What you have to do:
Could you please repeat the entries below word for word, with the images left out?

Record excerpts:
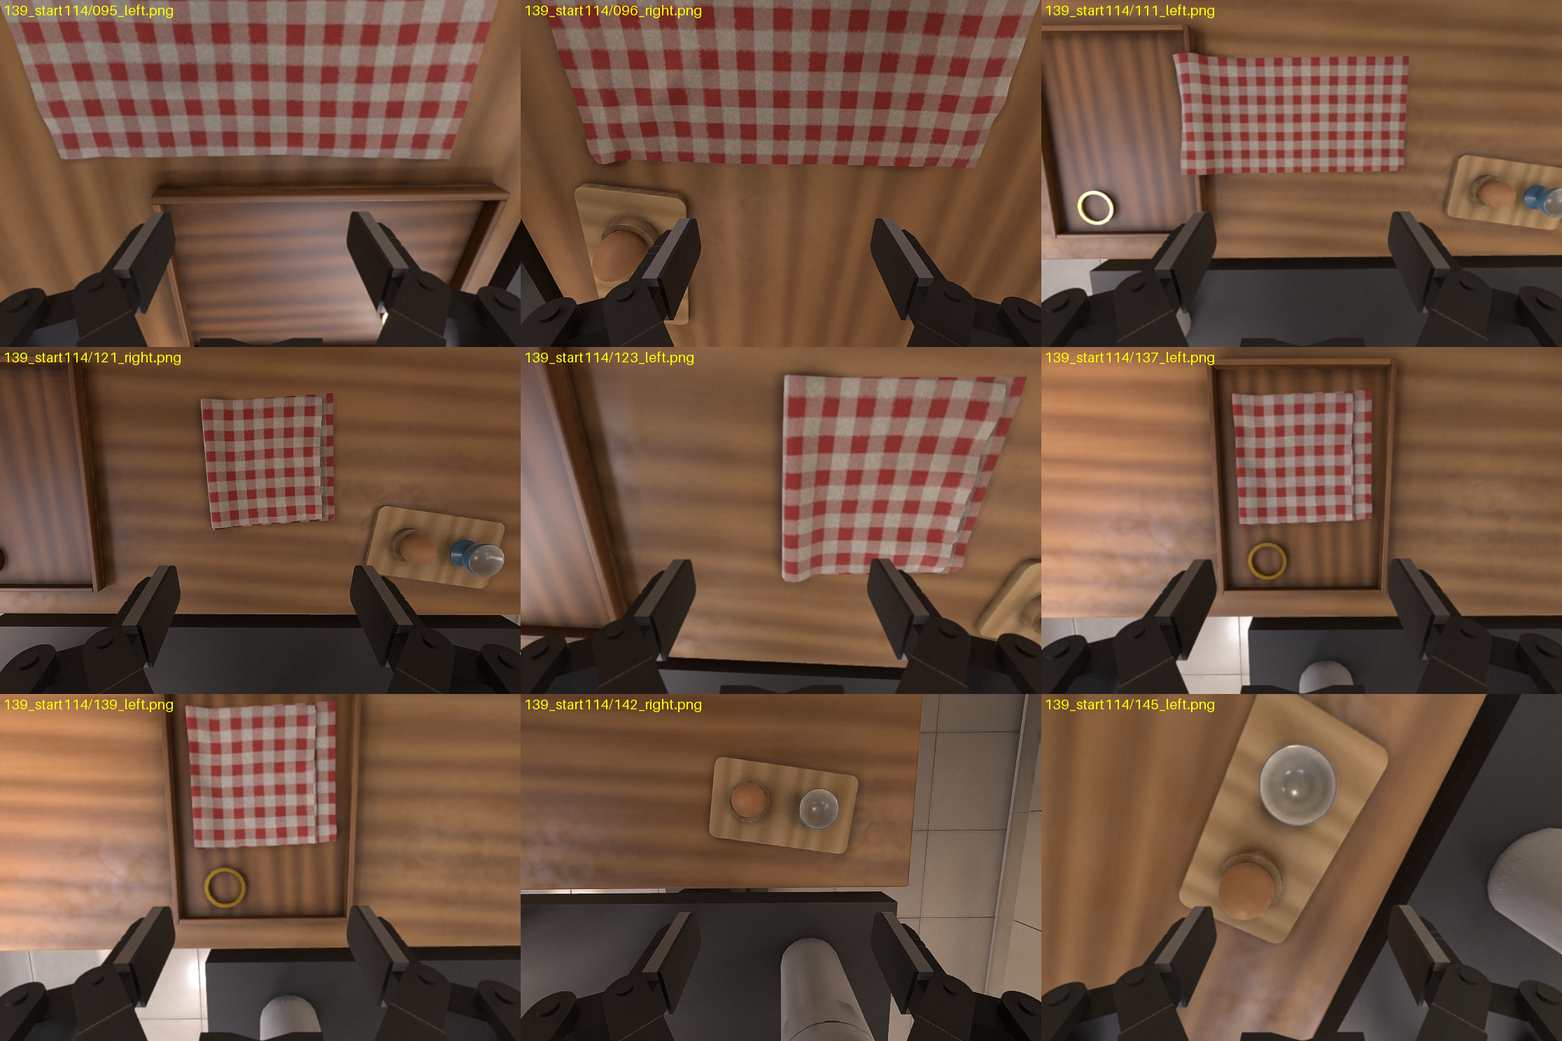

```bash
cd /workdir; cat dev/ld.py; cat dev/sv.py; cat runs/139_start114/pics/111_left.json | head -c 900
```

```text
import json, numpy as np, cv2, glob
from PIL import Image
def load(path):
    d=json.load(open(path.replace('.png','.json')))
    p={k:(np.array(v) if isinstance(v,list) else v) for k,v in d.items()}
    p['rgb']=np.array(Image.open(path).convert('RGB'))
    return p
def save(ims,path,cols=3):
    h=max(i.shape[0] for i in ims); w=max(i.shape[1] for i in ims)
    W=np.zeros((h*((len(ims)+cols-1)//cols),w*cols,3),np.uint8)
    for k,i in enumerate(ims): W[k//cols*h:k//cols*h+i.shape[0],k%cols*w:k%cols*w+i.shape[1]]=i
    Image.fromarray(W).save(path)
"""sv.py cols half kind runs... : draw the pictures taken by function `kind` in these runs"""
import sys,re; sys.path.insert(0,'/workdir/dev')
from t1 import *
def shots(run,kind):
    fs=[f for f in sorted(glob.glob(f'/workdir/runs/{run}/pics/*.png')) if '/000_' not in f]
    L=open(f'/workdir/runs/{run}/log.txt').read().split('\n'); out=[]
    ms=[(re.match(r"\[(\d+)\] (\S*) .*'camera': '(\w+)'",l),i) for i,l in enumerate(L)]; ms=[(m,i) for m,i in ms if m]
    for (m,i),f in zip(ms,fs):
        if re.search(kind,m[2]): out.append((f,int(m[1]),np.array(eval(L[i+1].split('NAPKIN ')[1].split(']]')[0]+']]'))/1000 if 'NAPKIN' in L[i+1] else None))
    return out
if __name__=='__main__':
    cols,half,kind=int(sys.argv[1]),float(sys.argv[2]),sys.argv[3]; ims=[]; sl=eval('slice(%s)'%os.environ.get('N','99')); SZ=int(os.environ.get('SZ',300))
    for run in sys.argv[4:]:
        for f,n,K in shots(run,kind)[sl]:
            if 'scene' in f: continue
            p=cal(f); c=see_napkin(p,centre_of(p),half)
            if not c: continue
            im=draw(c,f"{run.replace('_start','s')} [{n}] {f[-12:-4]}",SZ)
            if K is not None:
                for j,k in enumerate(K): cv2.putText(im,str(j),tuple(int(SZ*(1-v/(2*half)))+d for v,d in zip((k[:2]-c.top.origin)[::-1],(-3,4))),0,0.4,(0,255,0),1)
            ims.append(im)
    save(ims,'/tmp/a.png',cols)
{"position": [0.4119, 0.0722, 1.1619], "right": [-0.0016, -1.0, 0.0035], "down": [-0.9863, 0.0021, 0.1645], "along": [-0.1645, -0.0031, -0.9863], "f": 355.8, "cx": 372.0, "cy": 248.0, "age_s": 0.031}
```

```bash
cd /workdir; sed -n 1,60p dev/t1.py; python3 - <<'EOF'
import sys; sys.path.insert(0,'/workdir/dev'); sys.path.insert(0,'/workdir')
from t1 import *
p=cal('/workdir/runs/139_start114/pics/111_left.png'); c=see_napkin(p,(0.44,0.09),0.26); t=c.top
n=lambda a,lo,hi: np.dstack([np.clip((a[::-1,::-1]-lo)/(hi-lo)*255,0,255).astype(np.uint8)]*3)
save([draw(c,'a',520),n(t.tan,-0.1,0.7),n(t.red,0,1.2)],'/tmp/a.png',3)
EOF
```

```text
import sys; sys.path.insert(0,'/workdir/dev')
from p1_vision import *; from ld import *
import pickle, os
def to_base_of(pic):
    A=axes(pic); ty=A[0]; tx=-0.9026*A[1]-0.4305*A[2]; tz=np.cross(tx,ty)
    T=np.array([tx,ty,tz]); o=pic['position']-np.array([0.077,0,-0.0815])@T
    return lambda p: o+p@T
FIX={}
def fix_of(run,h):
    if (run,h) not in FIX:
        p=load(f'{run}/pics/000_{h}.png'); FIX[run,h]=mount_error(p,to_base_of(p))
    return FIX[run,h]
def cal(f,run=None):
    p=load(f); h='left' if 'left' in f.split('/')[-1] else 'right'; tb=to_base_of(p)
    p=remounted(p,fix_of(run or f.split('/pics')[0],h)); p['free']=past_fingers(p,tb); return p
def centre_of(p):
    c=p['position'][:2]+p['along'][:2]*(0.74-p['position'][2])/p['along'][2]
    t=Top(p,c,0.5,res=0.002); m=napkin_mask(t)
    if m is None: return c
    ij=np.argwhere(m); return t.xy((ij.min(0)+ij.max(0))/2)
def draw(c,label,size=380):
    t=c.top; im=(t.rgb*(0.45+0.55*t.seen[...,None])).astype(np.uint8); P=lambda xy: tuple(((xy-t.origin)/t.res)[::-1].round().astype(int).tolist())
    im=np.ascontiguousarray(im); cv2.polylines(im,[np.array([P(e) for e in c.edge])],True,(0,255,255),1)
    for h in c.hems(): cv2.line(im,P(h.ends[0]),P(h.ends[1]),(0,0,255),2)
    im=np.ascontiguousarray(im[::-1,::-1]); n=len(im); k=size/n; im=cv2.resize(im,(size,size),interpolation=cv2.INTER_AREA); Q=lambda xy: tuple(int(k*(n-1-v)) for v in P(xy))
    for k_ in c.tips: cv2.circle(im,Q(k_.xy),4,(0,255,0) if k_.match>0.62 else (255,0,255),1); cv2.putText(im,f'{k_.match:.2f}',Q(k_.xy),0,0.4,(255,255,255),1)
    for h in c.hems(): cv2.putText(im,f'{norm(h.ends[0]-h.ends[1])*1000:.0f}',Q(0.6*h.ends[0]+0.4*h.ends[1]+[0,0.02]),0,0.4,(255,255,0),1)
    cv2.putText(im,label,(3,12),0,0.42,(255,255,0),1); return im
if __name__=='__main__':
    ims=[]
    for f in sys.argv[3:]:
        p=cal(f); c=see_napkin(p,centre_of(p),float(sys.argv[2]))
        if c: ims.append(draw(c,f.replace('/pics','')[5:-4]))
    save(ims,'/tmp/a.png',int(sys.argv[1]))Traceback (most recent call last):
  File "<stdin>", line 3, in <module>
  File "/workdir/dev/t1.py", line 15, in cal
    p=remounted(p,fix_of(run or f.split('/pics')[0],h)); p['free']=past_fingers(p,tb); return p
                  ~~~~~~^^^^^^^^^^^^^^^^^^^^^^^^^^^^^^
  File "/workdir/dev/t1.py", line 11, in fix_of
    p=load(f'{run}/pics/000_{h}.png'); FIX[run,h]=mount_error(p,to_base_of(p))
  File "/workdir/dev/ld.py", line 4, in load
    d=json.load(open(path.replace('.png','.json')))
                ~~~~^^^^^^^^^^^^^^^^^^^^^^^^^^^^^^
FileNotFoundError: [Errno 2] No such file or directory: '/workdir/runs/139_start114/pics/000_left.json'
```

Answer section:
```bash
cd /workdir; cat dev/ld.py; cat dev/sv.py; cat runs/139_start114/pics/111_left.json | head -c 900
```

```text
import json, numpy as np, cv2, glob
from PIL import Image
def load(path):
    d=json.load(open(path.replace('.png','.json')))
    p={k:(np.array(v) if isinstance(v,list) else v) for k,v in d.items()}
    p['rgb']=np.array(Image.open(path).convert('RGB'))
    return p
def save(ims,path,cols=3):
    h=max(i.shape[0] for i in ims); w=max(i.shape[1] for i in ims)
    W=np.zeros((h*((len(ims)+cols-1)//cols),w*cols,3),np.uint8)
    for k,i in enumerate(ims): W[k//cols*h:k//cols*h+i.shape[0],k%cols*w:k%cols*w+i.shape[1]]=i
    Image.fromarray(W).save(path)
"""sv.py cols half kind runs... : draw the pictures taken by function `kind` in these runs"""
import sys,re; sys.path.insert(0,'/workdir/dev')
from t1 import *
def shots(run,kind):
    fs=[f for f in sorted(glob.glob(f'/workdir/runs/{run}/pics/*.png')) if '/000_' not in f]
    L=open(f'/workdir/runs/{run}/log.txt').read().split('\n'); out=[]
    ms=[(re.match(r"\[(\d+)\] (\S*) .*'camera': '(\w+)'",l),i) for i,l in enumerate(L)]; ms=[(m,i) for m,i in ms if m]
    for (m,i),f in zip(ms,fs):
        if re.search(kind,m[2]): out.append((f,int(m[1]),np.array(eval(L[i+1].split('NAPKIN ')[1].split(']]')[0]+']]'))/1000 if 'NAPKIN' in L[i+1] else None))
    return out
if __name__=='__main__':
    cols,half,kind=int(sys.argv[1]),float(sys.argv[2]),sys.argv[3]; ims=[]; sl=eval('slice(%s)'%os.environ.get('N','99')); SZ=int(os.environ.get('SZ',300))
    for run in sys.argv[4:]:
        for f,n,K in shots(run,kind)[sl]:
            if 'scene' in f: continue
            p=cal(f); c=see_napkin(p,centre_of(p),half)
            if not c: continue
            im=draw(c,f"{run.replace('_start','s')} [{n}] {f[-12:-4]}",SZ)
            if K is not None:
                for j,k in enumerate(K): cv2.putText(im,str(j),tuple(int(SZ*(1-v/(2*half)))+d for v,d in zip((k[:2]-c.top.origin)[::-1],(-3,4))),0,0.4,(0,255,0),1)
            ims.append(im)
    save(ims,'/tmp/a.png',cols)
{"position": [0.4119, 0.0722, 1.1619], "right": [-0.0016, -1.0, 0.0035], "down": [-0.9863, 0.0021, 0.1645], "along": [-0.1645, -0.0031, -0.9863], "f": 355.8, "cx": 372.0, "cy": 248.0, "age_s": 0.031}
```

```bash
cd /workdir; sed -n 1,60p dev/t1.py; python3 - <<'EOF'
import sys; sys.path.insert(0,'/workdir/dev'); sys.path.insert(0,'/workdir')
from t1 import *
p=cal('/workdir/runs/139_start114/pics/111_left.png'); c=see_napkin(p,(0.44,0.09),0.26); t=c.top
n=lambda a,lo,hi: np.dstack([np.clip((a[::-1,::-1]-lo)/(hi-lo)*255,0,255).astype(np.uint8)]*3)
save([draw(c,'a',520),n(t.tan,-0.1,0.7),n(t.red,0,1.2)],'/tmp/a.png',3)
EOF
```

```text
import sys; sys.path.insert(0,'/workdir/dev')
from p1_vision import *; from ld import *
import pickle, os
def to_base_of(pic):
    A=axes(pic); ty=A[0]; tx=-0.9026*A[1]-0.4305*A[2]; tz=np.cross(tx,ty)
    T=np.array([tx,ty,tz]); o=pic['position']-np.array([0.077,0,-0.0815])@T
    return lambda p: o+p@T
FIX={}
def fix_of(run,h):
    if (run,h) not in FIX:
        p=load(f'{run}/pics/000_{h}.png'); FIX[run,h]=mount_error(p,to_base_of(p))
    return FIX[run,h]
def cal(f,run=None):
    p=load(f); h='left' if 'left' in f.split('/')[-1] else 'right'; tb=to_base_of(p)
    p=remounted(p,fix_of(run or f.split('/pics')[0],h)); p['free']=past_fingers(p,tb); return p
def centre_of(p):
    c=p['position'][:2]+p['along'][:2]*(0.74-p['position'][2])/p['along'][2]
    t=Top(p,c,0.5,res=0.002); m=napkin_mask(t)
    if m is None: return c
    ij=np.argwhere(m); return t.xy((ij.min(0)+ij.max(0))/2)
def draw(c,label,size=380):
    t=c.top; im=(t.rgb*(0.45+0.55*t.seen[...,None])).astype(np.uint8); P=lambda xy: tuple(((xy-t.origin)/t.res)[::-1].round().astype(int).tolist())
    im=np.ascontiguousarray(im); cv2.polylines(im,[np.array([P(e) for e in c.edge])],True,(0,255,255),1)
    for h in c.hems(): cv2.line(im,P(h.ends[0]),P(h.ends[1]),(0,0,255),2)
    im=np.ascontiguousarray(im[::-1,::-1]); n=len(im); k=size/n; im=cv2.resize(im,(size,size),interpolation=cv2.INTER_AREA); Q=lambda xy: tuple(int(k*(n-1-v)) for v in P(xy))
    for k_ in c.tips: cv2.circle(im,Q(k_.xy),4,(0,255,0) if k_.match>0.62 else (255,0,255),1); cv2.putText(im,f'{k_.match:.2f}',Q(k_.xy),0,0.4,(255,255,255),1)
    for h in c.hems(): cv2.putText(im,f'{norm(h.ends[0]-h.ends[1])*1000:.0f}',Q(0.6*h.ends[0]+0.4*h.ends[1]+[0,0.02]),0,0.4,(255,255,0),1)
    cv2.putText(im,label,(3,12),0,0.42,(255,255,0),1); return im
if __name__=='__main__':
    ims=[]
    for f in sys.argv[3:]:
        p=cal(f); c=see_napkin(p,centre_of(p),float(sys.argv[2]))
        if c: ims.append(draw(c,f.replace('/pics','')[5:-4]))
    save(ims,'/tmp/a.png',int(sys.argv[1]))Traceback (most recent call last):
  File "<stdin>", line 3, in <module>
  File "/workdir/dev/t1.py", line 15, in cal
    p=remounted(p,fix_of(run or f.split('/pics')[0],h)); p['free']=past_fingers(p,tb); return p
                  ~~~~~~^^^^^^^^^^^^^^^^^^^^^^^^^^^^^^
  File "/workdir/dev/t1.py", line 11, in fix_of
    p=load(f'{run}/pics/000_{h}.png'); FIX[run,h]=mount_error(p,to_base_of(p))
  File "/workdir/dev/ld.py", line 4, in load
    d=json.load(open(path.replace('.png','.json')))
                ~~~~^^^^^^^^^^^^^^^^^^^^^^^^^^^^^^
FileNotFoundError: [Errno 2] No such file or directory: '/workdir/runs/139_start114/pics/000_left.json'
```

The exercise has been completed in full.